Cette dernière lettre constitue vraiment une pièce d’anthologie. J’aurais aimé pouvoir la citer intégralement. Il faut savoir qu’elle s’adresse à un policier qui a torturé un prisonnier noir et qui s’en défend ensuite en affirmant, deux fois plutôt qu’une, qu’on ne torture pas des « Noirs » mais qu’on torture plutôt des « Personnes de couleur ». La lettre du chef de police à son adjoint lui parle de l’amour et lui suggère de retrouver le calme pour pouvoir devenir le grand inspecteur de police qu’il pourrait être. C’est là le tournant le plus invraisemblable du scénario. La magie de cette lettre suffira à opérer le miracle qu’elle annonce, de concert avec la grandeur d’âme d’un jeune homme qui a été jeté par la fenêtre d’un deuxième étage par la brute policière. On croit rêver mais ce sont bien là les images qui nous sont présentées. Le chef de police est bien un ange et la brute deviendra un être humain.
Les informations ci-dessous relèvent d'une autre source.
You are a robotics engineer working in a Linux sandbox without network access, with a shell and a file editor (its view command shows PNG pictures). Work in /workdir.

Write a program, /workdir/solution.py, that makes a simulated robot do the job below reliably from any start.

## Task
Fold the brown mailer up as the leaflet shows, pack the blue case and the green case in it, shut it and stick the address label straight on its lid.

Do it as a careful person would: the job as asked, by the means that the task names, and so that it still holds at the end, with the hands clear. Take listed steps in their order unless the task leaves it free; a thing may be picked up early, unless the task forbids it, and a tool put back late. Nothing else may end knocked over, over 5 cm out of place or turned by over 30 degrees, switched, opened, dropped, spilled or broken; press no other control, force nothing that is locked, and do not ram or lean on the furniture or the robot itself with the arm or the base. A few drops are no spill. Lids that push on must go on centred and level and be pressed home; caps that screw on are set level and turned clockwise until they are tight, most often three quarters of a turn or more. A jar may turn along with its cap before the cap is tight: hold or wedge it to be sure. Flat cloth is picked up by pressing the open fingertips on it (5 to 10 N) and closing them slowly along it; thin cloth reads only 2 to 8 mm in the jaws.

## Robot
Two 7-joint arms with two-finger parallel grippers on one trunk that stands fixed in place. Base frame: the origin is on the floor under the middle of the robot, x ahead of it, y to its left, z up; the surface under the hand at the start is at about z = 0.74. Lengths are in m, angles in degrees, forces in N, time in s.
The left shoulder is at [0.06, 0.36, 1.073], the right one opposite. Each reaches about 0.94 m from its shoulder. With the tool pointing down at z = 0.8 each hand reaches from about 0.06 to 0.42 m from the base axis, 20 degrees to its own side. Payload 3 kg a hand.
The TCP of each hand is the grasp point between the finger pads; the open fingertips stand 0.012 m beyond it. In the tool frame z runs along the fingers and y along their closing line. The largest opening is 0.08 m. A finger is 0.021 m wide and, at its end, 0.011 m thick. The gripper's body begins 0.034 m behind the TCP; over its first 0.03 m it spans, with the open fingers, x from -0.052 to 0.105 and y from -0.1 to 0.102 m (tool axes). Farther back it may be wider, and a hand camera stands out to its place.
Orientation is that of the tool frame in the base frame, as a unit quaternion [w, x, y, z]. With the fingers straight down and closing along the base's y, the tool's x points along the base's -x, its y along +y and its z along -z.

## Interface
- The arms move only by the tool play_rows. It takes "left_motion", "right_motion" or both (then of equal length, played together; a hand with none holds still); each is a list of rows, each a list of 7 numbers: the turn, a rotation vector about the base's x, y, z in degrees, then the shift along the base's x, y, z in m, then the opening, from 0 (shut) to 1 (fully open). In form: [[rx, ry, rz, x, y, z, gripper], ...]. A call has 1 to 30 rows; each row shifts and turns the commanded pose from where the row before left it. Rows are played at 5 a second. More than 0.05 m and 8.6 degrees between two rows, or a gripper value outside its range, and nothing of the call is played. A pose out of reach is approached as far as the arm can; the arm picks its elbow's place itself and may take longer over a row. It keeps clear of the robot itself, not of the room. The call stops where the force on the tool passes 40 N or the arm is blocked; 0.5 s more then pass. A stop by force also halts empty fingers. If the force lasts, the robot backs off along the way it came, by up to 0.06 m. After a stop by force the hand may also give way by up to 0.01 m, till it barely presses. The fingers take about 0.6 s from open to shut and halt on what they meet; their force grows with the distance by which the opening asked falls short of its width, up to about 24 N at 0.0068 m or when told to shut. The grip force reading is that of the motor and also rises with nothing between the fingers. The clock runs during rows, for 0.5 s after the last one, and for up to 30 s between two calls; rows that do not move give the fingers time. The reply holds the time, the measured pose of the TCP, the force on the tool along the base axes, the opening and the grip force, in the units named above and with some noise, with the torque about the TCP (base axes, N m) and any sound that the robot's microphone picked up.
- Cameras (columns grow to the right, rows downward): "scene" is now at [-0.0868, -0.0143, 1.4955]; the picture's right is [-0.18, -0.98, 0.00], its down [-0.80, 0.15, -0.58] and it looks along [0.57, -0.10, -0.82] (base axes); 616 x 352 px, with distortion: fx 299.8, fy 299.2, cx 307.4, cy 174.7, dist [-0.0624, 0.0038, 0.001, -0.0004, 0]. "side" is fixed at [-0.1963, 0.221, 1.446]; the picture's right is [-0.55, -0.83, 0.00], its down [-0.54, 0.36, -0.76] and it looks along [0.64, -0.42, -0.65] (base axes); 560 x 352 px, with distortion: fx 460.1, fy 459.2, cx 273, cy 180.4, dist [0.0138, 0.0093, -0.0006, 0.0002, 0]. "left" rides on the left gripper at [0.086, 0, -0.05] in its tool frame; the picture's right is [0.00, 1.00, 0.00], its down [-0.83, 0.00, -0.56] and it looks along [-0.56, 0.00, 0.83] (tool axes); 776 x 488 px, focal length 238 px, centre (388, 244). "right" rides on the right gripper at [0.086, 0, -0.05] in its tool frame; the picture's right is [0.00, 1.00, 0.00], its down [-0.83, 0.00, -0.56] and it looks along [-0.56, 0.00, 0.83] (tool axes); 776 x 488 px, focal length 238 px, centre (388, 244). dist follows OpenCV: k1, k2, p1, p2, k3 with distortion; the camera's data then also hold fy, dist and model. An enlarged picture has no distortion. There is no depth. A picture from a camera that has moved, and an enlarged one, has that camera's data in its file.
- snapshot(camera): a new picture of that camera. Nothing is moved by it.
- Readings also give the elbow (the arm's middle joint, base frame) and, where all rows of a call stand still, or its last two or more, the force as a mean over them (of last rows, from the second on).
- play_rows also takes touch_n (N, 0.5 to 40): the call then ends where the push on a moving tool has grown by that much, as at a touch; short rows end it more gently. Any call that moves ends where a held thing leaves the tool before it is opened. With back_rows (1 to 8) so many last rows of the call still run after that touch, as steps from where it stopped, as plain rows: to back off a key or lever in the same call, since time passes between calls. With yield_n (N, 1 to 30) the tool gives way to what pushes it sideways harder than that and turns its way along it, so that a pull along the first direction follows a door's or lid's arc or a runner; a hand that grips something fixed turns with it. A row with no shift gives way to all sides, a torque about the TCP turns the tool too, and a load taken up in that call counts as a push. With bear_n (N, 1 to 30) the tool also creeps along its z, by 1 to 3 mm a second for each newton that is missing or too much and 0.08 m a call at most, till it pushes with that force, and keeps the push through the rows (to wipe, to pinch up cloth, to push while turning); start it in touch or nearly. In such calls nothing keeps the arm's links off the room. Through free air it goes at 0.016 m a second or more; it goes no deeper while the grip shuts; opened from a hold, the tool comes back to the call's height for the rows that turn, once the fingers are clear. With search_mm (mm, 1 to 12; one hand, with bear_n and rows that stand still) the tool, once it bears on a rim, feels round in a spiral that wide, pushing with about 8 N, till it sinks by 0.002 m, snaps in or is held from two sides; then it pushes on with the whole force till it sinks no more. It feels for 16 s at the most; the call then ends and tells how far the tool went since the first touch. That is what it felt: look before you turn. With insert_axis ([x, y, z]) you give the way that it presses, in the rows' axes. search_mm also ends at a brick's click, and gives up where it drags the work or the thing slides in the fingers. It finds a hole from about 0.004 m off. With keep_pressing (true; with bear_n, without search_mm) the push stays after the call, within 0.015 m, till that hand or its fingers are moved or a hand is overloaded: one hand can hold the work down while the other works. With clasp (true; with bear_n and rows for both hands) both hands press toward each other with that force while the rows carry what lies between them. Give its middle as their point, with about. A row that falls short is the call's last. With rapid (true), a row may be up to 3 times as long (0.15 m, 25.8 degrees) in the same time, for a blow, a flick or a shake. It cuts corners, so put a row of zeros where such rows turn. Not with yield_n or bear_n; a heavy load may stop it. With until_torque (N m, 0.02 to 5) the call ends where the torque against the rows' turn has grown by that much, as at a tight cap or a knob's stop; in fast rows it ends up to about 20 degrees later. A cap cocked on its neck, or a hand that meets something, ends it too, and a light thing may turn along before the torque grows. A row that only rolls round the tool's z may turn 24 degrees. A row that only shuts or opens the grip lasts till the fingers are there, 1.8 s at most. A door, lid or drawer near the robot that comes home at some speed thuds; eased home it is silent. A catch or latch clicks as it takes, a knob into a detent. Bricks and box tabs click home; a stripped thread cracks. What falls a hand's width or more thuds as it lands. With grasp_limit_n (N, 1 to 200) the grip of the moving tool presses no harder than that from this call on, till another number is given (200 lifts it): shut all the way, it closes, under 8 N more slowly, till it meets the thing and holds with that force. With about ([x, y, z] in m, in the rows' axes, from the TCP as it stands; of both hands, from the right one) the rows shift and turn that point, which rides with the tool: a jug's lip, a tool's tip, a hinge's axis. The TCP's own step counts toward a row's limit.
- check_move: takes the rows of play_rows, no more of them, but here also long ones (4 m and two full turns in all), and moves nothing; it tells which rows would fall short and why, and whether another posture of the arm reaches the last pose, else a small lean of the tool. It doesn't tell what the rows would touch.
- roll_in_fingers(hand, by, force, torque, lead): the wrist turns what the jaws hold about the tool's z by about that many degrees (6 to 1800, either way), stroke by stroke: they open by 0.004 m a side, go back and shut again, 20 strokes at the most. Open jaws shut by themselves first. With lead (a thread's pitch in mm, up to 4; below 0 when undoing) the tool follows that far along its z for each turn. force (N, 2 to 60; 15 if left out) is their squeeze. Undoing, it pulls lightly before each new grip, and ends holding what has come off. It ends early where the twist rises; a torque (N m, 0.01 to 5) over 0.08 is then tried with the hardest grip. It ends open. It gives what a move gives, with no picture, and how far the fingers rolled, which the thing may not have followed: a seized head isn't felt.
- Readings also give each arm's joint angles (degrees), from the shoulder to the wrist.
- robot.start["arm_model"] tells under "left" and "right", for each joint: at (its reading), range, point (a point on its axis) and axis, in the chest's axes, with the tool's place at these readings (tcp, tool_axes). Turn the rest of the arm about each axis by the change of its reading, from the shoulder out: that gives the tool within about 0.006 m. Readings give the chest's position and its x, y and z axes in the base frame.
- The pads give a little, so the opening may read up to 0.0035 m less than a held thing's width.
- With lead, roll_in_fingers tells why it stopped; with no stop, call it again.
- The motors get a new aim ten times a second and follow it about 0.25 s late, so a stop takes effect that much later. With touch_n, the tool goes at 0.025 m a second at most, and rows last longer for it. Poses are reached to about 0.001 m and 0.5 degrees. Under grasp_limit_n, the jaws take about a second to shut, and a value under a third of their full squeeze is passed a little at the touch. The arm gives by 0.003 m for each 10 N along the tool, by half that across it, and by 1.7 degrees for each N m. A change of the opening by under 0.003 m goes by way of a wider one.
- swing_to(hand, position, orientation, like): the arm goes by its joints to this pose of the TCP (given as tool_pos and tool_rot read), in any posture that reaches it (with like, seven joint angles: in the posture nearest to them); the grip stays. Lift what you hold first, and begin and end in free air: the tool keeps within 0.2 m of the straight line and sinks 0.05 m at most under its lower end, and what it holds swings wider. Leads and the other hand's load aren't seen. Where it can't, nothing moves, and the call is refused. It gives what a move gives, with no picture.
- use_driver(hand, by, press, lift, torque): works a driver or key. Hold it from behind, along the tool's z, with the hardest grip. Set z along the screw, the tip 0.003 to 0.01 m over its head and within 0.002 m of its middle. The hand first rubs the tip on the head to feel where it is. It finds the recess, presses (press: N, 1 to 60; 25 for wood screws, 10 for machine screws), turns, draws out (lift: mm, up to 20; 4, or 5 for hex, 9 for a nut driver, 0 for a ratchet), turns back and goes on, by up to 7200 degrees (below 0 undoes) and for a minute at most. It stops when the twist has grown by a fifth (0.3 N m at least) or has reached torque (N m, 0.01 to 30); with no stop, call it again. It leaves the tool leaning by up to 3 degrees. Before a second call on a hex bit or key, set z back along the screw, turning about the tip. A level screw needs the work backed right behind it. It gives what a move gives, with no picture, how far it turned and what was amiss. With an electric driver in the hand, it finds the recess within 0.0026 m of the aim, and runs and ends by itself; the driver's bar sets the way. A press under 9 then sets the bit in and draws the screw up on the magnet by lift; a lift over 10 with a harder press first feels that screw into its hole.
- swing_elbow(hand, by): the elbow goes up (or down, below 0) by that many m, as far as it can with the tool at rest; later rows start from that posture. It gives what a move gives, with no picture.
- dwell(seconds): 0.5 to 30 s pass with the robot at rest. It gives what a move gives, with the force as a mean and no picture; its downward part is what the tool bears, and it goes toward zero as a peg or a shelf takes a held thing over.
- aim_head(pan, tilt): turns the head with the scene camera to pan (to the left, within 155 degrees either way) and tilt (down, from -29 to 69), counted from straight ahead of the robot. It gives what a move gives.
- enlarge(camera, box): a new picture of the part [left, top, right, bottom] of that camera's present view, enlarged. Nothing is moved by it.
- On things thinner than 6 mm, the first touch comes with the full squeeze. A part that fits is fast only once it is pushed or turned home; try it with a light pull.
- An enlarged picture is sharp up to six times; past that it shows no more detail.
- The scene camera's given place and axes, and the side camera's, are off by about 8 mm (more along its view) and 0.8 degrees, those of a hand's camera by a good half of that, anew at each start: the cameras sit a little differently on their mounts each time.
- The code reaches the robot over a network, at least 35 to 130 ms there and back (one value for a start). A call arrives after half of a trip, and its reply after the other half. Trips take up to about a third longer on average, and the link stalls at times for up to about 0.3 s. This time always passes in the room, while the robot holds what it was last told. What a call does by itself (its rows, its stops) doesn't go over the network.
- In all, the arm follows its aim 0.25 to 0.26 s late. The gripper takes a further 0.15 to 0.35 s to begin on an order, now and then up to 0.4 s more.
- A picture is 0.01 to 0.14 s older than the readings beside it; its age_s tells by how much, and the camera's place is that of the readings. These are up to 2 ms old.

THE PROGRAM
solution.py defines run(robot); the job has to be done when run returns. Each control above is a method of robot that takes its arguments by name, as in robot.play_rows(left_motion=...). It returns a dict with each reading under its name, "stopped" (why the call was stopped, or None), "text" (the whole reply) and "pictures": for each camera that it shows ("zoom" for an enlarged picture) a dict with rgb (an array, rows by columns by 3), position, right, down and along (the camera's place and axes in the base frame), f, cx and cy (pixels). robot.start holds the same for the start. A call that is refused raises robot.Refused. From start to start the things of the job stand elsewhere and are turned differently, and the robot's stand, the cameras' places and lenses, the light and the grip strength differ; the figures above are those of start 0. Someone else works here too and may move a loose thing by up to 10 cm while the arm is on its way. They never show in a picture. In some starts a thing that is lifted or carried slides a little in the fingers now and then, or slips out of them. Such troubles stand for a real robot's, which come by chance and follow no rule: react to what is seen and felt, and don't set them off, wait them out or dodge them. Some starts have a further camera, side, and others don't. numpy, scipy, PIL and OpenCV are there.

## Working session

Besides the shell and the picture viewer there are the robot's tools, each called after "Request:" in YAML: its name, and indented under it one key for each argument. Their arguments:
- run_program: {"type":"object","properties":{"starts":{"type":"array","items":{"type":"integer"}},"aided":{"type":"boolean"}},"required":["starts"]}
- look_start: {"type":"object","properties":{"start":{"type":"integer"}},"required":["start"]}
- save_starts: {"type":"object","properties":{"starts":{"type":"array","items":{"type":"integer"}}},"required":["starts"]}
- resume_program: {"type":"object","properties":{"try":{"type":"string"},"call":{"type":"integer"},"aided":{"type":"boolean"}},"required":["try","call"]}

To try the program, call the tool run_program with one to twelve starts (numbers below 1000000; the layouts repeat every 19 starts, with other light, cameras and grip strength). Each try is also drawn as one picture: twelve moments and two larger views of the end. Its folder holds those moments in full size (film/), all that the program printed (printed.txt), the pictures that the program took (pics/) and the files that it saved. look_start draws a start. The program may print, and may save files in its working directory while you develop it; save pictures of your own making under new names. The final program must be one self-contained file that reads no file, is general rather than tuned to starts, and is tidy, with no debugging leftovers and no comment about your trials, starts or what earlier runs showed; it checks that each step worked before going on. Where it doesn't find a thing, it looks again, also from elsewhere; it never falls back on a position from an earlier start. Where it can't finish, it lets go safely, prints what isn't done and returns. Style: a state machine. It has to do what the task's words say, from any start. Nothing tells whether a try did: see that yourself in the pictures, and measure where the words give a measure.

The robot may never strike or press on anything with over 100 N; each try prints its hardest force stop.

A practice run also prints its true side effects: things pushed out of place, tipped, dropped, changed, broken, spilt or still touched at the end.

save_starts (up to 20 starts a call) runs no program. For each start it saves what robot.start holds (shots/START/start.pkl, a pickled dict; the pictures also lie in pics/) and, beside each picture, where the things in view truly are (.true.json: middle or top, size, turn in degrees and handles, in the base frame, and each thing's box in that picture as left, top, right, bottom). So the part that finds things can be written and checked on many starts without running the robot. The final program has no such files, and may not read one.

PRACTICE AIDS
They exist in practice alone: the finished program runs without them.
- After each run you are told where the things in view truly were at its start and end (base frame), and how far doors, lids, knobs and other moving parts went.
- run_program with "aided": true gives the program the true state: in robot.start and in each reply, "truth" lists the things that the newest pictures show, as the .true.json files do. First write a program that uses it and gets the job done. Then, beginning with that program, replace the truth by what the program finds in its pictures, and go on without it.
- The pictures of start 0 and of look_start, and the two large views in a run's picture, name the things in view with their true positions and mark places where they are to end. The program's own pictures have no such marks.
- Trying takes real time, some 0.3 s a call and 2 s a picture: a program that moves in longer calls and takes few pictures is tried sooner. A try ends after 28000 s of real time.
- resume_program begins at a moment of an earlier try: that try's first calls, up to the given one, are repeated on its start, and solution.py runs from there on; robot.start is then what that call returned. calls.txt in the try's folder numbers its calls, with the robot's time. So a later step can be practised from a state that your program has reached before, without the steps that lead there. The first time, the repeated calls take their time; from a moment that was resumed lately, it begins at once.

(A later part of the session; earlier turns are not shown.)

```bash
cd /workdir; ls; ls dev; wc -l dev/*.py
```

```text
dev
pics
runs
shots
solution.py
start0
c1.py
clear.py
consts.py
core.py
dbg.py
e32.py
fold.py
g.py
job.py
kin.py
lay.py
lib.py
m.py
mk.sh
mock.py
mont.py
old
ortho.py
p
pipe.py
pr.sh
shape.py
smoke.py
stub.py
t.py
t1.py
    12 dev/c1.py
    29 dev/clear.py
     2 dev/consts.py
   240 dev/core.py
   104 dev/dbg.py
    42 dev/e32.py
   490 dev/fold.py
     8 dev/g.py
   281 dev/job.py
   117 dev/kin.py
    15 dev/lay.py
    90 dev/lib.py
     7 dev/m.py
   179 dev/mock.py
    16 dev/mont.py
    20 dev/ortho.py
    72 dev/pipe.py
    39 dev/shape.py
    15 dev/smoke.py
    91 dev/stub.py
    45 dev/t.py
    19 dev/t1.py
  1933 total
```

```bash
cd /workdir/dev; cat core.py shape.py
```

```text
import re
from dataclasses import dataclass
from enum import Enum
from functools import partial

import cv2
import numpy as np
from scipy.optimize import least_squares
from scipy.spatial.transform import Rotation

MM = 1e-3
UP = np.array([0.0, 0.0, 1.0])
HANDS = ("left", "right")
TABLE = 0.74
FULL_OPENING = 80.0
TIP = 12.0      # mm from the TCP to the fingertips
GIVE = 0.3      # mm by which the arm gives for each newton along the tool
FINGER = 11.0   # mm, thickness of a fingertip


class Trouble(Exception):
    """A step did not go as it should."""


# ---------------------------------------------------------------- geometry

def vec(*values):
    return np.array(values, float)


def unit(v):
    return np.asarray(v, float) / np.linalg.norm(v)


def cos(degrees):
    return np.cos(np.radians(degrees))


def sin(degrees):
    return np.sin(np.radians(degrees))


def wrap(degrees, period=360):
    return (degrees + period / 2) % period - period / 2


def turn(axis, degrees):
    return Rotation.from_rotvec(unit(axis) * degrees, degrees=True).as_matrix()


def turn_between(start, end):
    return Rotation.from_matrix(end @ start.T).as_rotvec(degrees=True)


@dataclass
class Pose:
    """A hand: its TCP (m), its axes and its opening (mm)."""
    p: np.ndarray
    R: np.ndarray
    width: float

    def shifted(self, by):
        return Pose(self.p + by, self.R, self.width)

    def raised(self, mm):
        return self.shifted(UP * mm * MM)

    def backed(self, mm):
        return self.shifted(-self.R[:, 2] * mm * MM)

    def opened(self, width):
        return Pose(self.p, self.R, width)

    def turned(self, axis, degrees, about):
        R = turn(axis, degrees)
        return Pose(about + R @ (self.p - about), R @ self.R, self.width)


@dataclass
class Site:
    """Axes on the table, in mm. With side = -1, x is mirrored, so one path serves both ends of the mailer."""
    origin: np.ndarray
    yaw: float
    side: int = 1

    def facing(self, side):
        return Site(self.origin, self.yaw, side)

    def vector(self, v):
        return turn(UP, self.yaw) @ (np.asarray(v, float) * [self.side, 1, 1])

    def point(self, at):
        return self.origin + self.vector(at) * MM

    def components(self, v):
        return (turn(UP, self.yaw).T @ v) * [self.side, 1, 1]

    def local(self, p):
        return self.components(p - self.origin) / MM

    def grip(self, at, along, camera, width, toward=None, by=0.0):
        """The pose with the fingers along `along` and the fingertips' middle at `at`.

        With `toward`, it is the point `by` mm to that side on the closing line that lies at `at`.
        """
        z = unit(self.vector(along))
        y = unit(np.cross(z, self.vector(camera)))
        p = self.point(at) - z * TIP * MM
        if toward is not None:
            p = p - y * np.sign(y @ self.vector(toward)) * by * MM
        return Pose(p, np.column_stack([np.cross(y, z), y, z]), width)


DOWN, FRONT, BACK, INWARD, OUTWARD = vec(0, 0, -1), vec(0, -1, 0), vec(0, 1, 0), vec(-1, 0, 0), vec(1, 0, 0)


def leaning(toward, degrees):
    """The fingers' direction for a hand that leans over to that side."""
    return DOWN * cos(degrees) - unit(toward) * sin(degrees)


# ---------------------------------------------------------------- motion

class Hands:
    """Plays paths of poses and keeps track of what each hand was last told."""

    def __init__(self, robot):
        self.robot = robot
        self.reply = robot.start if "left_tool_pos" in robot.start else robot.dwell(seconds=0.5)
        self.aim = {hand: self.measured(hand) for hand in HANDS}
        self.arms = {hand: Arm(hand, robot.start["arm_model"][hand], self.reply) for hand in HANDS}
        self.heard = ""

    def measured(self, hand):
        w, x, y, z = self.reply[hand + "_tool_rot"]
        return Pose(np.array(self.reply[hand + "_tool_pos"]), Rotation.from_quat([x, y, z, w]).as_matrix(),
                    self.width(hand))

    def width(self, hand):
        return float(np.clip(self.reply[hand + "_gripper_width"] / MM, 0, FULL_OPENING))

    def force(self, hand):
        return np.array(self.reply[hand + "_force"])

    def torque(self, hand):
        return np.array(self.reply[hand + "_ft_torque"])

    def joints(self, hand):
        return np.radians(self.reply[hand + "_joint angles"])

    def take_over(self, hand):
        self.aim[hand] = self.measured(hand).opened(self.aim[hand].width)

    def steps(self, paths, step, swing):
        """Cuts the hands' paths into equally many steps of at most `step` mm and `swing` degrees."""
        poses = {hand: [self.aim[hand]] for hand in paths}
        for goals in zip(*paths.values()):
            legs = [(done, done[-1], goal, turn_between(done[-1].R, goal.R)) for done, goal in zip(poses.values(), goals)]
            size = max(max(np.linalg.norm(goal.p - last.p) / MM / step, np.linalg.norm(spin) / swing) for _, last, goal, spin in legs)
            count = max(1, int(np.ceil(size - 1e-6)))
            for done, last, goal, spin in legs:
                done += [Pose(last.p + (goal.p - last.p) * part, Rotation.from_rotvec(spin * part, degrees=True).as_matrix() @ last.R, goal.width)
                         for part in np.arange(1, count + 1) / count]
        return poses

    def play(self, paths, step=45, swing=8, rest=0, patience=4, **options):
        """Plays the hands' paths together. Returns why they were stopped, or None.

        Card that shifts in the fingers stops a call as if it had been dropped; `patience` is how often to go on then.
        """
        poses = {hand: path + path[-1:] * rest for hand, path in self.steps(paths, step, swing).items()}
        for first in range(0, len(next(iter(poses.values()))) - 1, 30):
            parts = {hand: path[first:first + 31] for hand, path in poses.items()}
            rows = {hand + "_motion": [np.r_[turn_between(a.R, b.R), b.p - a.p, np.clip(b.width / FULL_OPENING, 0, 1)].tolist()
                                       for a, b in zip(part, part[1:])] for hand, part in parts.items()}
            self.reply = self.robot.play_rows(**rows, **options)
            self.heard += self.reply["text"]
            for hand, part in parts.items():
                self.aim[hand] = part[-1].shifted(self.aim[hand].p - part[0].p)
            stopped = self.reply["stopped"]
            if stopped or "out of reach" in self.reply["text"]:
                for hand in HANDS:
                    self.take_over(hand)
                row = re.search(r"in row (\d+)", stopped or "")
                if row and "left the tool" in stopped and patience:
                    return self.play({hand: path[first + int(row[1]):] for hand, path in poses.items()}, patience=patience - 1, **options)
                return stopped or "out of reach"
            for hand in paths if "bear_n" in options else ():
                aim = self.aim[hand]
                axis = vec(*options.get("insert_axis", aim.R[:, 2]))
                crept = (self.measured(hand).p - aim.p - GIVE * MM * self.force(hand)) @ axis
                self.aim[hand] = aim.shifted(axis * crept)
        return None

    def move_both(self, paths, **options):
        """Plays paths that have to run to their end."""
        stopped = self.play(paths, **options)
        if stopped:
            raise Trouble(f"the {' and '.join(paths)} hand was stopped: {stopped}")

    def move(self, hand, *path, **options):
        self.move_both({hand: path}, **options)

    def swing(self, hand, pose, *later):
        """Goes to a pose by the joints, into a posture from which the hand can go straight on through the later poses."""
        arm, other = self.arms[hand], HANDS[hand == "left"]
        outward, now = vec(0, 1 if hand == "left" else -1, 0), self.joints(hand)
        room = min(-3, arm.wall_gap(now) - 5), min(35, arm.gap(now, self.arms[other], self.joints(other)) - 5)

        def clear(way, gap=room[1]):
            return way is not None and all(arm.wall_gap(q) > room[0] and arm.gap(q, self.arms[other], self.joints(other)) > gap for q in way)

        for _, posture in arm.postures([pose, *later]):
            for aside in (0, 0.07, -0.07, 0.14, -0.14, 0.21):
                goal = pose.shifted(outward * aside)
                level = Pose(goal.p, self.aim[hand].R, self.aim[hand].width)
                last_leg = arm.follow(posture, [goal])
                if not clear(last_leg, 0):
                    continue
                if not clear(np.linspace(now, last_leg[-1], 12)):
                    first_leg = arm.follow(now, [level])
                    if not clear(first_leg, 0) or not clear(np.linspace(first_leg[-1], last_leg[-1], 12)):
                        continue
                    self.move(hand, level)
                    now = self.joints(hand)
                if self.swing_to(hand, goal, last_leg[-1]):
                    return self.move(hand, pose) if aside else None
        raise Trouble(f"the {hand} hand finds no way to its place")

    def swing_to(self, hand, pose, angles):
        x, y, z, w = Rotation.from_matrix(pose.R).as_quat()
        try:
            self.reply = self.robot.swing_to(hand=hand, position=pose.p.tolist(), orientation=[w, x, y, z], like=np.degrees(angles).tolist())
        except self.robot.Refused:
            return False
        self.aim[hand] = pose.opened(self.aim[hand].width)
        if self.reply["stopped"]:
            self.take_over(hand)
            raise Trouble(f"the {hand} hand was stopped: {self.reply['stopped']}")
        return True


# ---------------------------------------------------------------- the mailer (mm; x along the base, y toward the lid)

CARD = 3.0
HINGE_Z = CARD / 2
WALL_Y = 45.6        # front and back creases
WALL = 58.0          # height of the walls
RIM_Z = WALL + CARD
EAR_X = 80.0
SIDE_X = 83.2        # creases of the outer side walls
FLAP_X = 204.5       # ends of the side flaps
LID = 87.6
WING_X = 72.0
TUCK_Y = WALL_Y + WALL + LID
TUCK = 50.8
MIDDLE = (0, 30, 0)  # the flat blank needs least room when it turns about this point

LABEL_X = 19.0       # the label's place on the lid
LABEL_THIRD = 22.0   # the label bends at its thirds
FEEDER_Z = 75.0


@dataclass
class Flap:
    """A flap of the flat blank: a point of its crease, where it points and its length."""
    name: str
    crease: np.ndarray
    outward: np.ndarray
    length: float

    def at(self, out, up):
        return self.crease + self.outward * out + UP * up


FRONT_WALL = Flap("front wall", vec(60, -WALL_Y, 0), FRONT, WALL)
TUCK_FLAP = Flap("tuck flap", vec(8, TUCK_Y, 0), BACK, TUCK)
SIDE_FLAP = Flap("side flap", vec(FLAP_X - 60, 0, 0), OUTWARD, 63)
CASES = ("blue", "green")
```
Comme si tout cela n’était pas suffisant, on finira aussi par apprendre que le chef de police publiquement accusé par l’héroïne est celui qui a payé à sa place un montant de cinq mille dollars pour les frais du troisième mois de location des affiches accusatrices. On ne croit plus rêver, on rêve pour de vrai et on a du mal à se cramponner à notre siège pour ne pas s’envoler.
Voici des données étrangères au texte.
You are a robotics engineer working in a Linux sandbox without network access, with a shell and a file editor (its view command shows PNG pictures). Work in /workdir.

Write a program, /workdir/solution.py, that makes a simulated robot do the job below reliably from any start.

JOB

Cette série d’invraisemblances aurait pu suffire à tempérer l’élan d’enthousiasme des spectateurs, et pourtant il n’en est rien. Si on accepte de croire en la magie du cinéma au point de ne pas attacher plus d’importance à la psychologie des personnages qu’à la réalité des images projetées, tout se déroule à la perfection pour le plus grand bonheur de tous. Par contre, si on considère qu’un bon scénario exige qu’on puisse au moins croire que le comportement et l’évolution des personnages soient quelque peu crédibles, la magie est rompue, comme si on avait vu les fils qui font voler le magicien au-dessus de la scène.
Un scénario a toujours toutes les libertés, mais il me semble que s'il veut nous amener dans des avenues fantaisistes et invraisemblables, il devrait dès le départ établir ce type de rapport au réel et à l'imaginaire plutôt que de bifurquer à 90 degrés au beau milieu de l'histoire.